The sound of boots touching the rooftop sent a wave of unease through her spine. The Gravira user had landed. His slow, measured footsteps echoed through the silence, deliberate and almost bored.

And then another sound.

A quiet crunch of frost spreading across the rooftop.

Kline shuddered, his breath sharp. His gaze flickered toward the building's entrance just as a tall, looming figure emerged from the mist. Ice crept along the edges of the rooftop, creeping into the structure's wooden frame, making the air thick with an unnatural chill.

Narza's grip tightened around her daggers, but her pulse pounded in her skull.

Trapped.

She knew it before she could fully admit it.

Running? Impossible. Even if she threw everything into speed, they'd close the gap in an instant. She wouldn't make it three steps before being overwhelmed.

Fighting? Suicide. She could tell just by their mana—the sheer, suffocating weight of it pressing down on her like an unseen hand around her throat. They outscaled her in every way. She'd fought stronger opponents before, but this wasn't the same. This wasn't just a gap in skill or experience. This was something else.

And teleportation?

Her stomach twisted. That small-scale trick won't work twice. The first time was reckless enough—it had drained her mana more than she wanted to admit. She wasn't even sure she could pull it off again, let alone accurately. If she botched it now, they could end up somewhere worse.

Every path led to death.

For the first time in a long while, fear gripped her completely.

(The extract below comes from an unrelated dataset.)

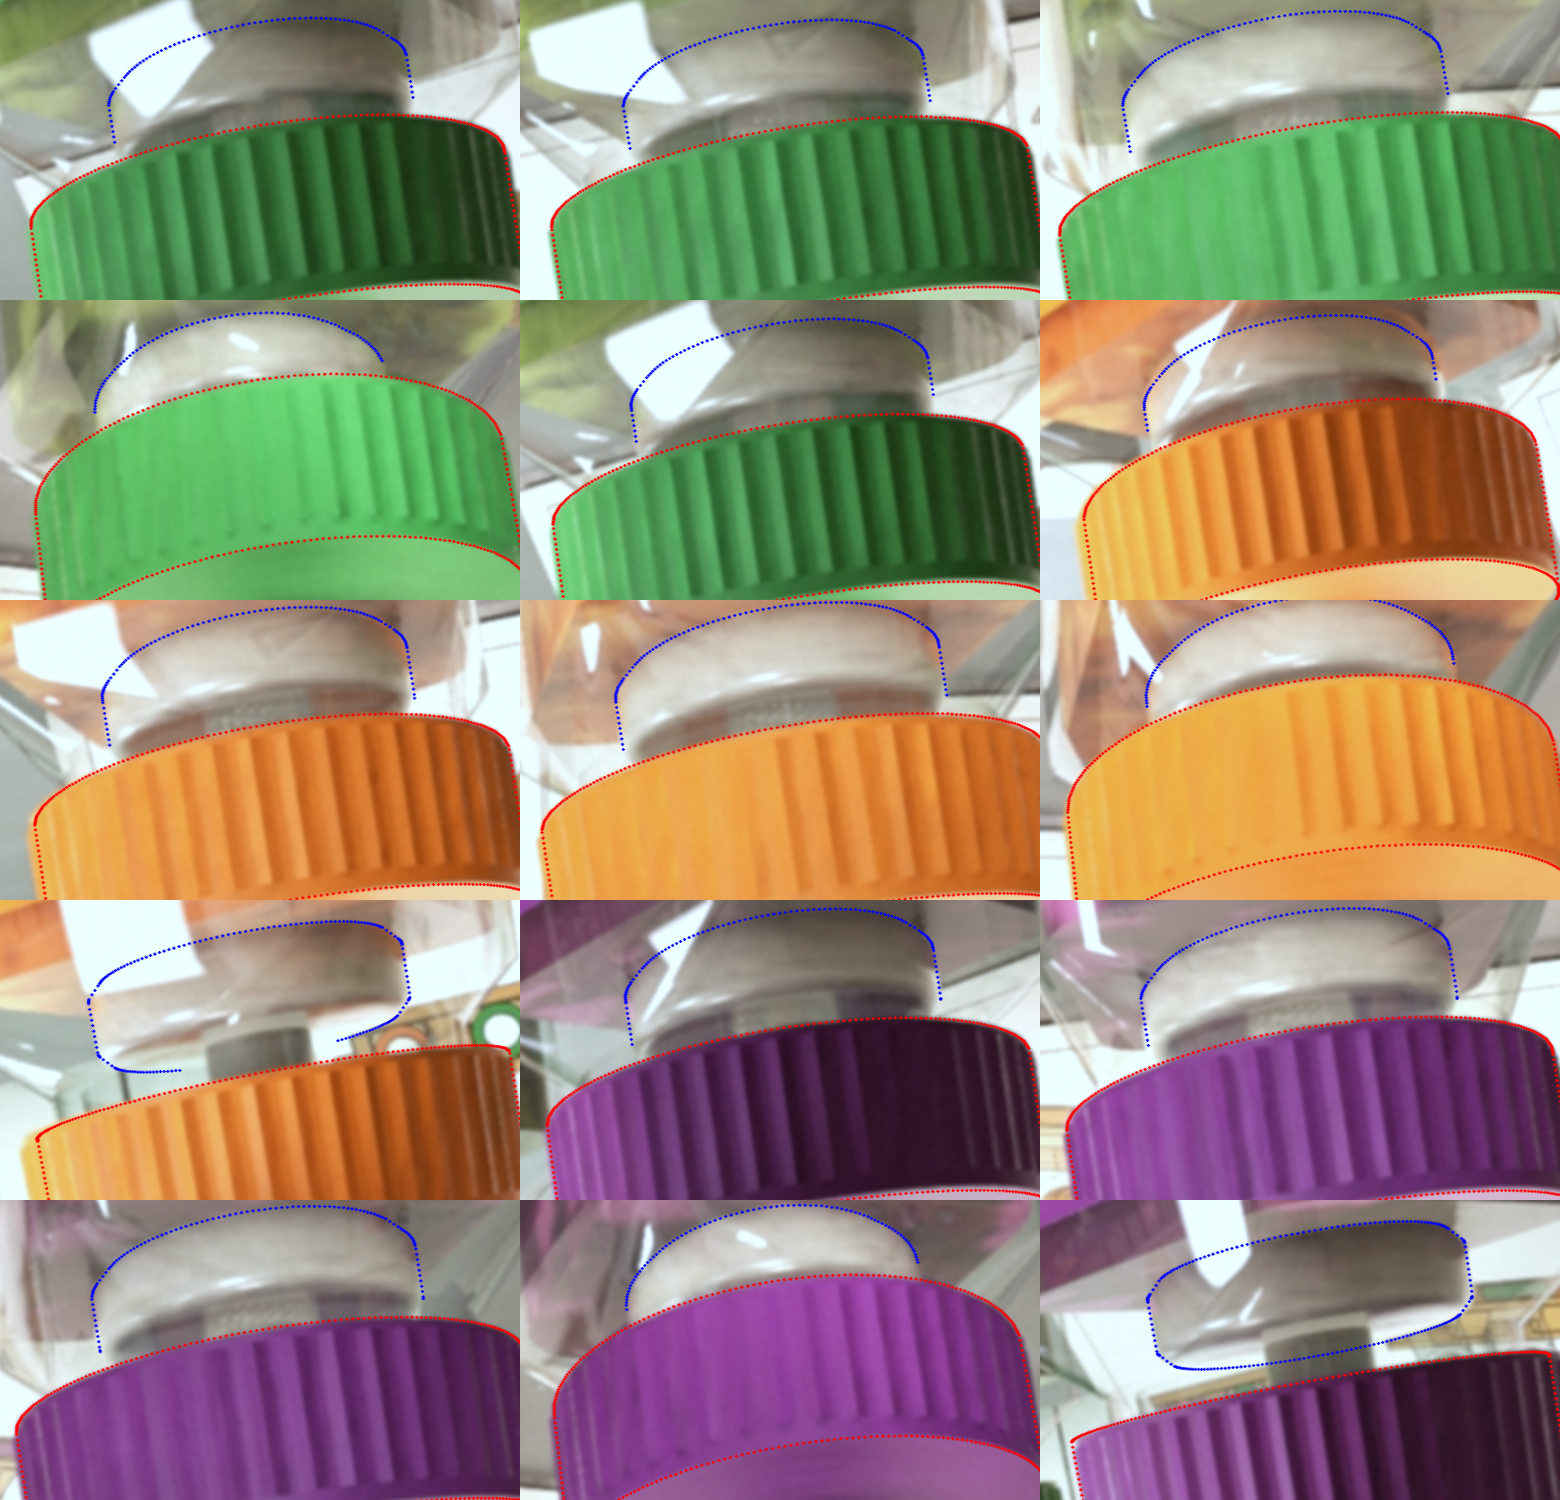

Kline's eyes darted across the Gravira user's clothing. A faint emblem was stitched into the sleeve—a symbol he knew, the Crest of Grimfire. His stomach dropped as he took a step back

"No way… this can't be happening." he whispered, horror settling into his face. "Vaelgrim?"

The Gravira user tilted his head at the recognition, then let out a soft chuckle. "Oh? You do know us. So you understand what we have to do." He took another step forward, dragging his gloved fingers through the frost gathering along the rooftop's railing.

Narza's heart pounded in her ears. The weight of their mana wasn't just suffocating—it was visible. Like a living thing bleeding into the air, shifting and twisting, too vast to be contained. She could see the way it thickened, swallowing the space between them.

The Gravira user placed a hand over his chest in a mock show of formality. "Rhyz Thorne," he introduced, voice smooth, relaxed. "Some people call me 'The Deadweight.'" A slow smirk curled at the edge of his lips. "Bad luck when I'm around, y'know?"

Narza's grip on her daggers tightened.

Rhyz gave a lazy gesture toward the frost-clad figure standing behind him. "And my partner here you may know as the Glacial Reaper. But that doesn't matter." His golden eyes flicked toward Kline. "What does matter is that we were sent to kill you."

Kline's breath hitched.

Narza immediately stepped in front of him. She didn't think. She just moved. Her body reacted on instinct, positioning herself between him and the two nightmares before them.

Even as fear clawed at her, even as logic screamed that this was suicide, she didn't move aside.

Rhyz let out a short, amused exhale. "That's cute."

He took another step forward. Then another. His movements were slow, deliberate, his aura pressing harder with each step. It felt like the air itself was thinning around him, like reality had to make room for his presence.

Narza's body coiled tight, every muscle locked in anticipation. Her mind raced, forcing calculations through the fog of terror, but nothing lined up. If he moved left—counter with a feint. If he lunged—sidestep, pivot. If he aimed for Kline—take the hit, buy time. But deep down, she knew. Knew before she even moved. She wouldn't be fast enough. A single half-step back, her fingers twitching toward a block— gone. The space where Rhyz stood collapsed into nothing, and before her brain could catch up, pain bloomed like fire in her chest.

For a second, she couldn't comprehend what had happened.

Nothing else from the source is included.